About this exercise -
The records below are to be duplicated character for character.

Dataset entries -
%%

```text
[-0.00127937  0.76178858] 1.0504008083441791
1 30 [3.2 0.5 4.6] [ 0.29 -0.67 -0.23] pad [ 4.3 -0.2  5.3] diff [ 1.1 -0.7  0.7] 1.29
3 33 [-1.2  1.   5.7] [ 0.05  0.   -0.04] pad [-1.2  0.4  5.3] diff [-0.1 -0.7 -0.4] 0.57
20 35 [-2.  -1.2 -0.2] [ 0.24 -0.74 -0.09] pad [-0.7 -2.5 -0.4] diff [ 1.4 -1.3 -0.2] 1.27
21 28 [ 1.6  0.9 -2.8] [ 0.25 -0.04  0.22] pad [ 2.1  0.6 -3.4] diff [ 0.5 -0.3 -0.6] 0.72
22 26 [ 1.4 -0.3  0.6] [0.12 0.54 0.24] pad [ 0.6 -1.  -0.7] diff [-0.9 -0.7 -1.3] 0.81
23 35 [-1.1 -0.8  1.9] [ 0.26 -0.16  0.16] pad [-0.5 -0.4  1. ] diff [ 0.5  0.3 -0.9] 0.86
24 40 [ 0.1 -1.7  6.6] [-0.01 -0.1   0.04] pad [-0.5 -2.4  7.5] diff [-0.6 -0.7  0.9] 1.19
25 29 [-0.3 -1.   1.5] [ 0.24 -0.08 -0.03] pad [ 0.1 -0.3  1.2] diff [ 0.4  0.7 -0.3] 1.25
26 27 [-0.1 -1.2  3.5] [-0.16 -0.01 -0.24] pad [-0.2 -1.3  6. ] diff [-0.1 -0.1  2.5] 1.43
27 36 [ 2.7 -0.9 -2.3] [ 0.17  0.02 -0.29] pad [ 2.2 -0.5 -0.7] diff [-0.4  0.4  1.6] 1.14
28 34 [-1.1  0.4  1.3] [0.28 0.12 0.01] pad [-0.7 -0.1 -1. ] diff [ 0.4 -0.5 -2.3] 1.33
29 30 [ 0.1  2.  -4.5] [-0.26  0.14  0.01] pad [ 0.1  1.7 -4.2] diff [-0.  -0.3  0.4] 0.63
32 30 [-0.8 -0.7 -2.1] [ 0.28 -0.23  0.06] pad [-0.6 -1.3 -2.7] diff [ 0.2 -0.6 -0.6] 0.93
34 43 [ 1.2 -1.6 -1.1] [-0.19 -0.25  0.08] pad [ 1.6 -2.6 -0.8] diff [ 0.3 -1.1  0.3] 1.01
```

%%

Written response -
```text
[-0.00127937  0.76178858] 1.0504008083441791
1 30 [3.2 0.5 4.6] [ 0.29 -0.67 -0.23] pad [ 4.3 -0.2  5.3] diff [ 1.1 -0.7  0.7] 1.29
3 33 [-1.2  1.   5.7] [ 0.05  0.   -0.04] pad [-1.2  0.4  5.3] diff [-0.1 -0.7 -0.4] 0.57
20 35 [-2.  -1.2 -0.2] [ 0.24 -0.74 -0.09] pad [-0.7 -2.5 -0.4] diff [ 1.4 -1.3 -0.2] 1.27
21 28 [ 1.6  0.9 -2.8] [ 0.25 -0.04  0.22] pad [ 2.1  0.6 -3.4] diff [ 0.5 -0.3 -0.6] 0.72
22 26 [ 1.4 -0.3  0.6] [0.12 0.54 0.24] pad [ 0.6 -1.  -0.7] diff [-0.9 -0.7 -1.3] 0.81
23 35 [-1.1 -0.8  1.9] [ 0.26 -0.16  0.16] pad [-0.5 -0.4  1. ] diff [ 0.5  0.3 -0.9] 0.86
24 40 [ 0.1 -1.7  6.6] [-0.01 -0.1   0.04] pad [-0.5 -2.4  7.5] diff [-0.6 -0.7  0.9] 1.19
25 29 [-0.3 -1.   1.5] [ 0.24 -0.08 -0.03] pad [ 0.1 -0.3  1.2] diff [ 0.4  0.7 -0.3] 1.25
26 27 [-0.1 -1.2  3.5] [-0.16 -0.01 -0.24] pad [-0.2 -1.3  6. ] diff [-0.1 -0.1  2.5] 1.43
27 36 [ 2.7 -0.9 -2.3] [ 0.17  0.02 -0.29] pad [ 2.2 -0.5 -0.7] diff [-0.4  0.4  1.6] 1.14
28 34 [-1.1  0.4  1.3] [0.28 0.12 0.01] pad [-0.7 -0.1 -1. ] diff [ 0.4 -0.5 -2.3] 1.33
29 30 [ 0.1  2.  -4.5] [-0.26  0.14  0.01] pad [ 0.1  1.7 -4.2] diff [-0.  -0.3  0.4] 0.63
32 30 [-0.8 -0.7 -2.1] [ 0.28 -0.23  0.06] pad [-0.6 -1.3 -2.7] diff [ 0.2 -0.6 -0.6] 0.93
34 43 [ 1.2 -1.6 -1.1] [-0.19 -0.25  0.08] pad [ 1.6 -2.6 -0.8] diff [ 0.3 -1.1  0.3] 1.01
```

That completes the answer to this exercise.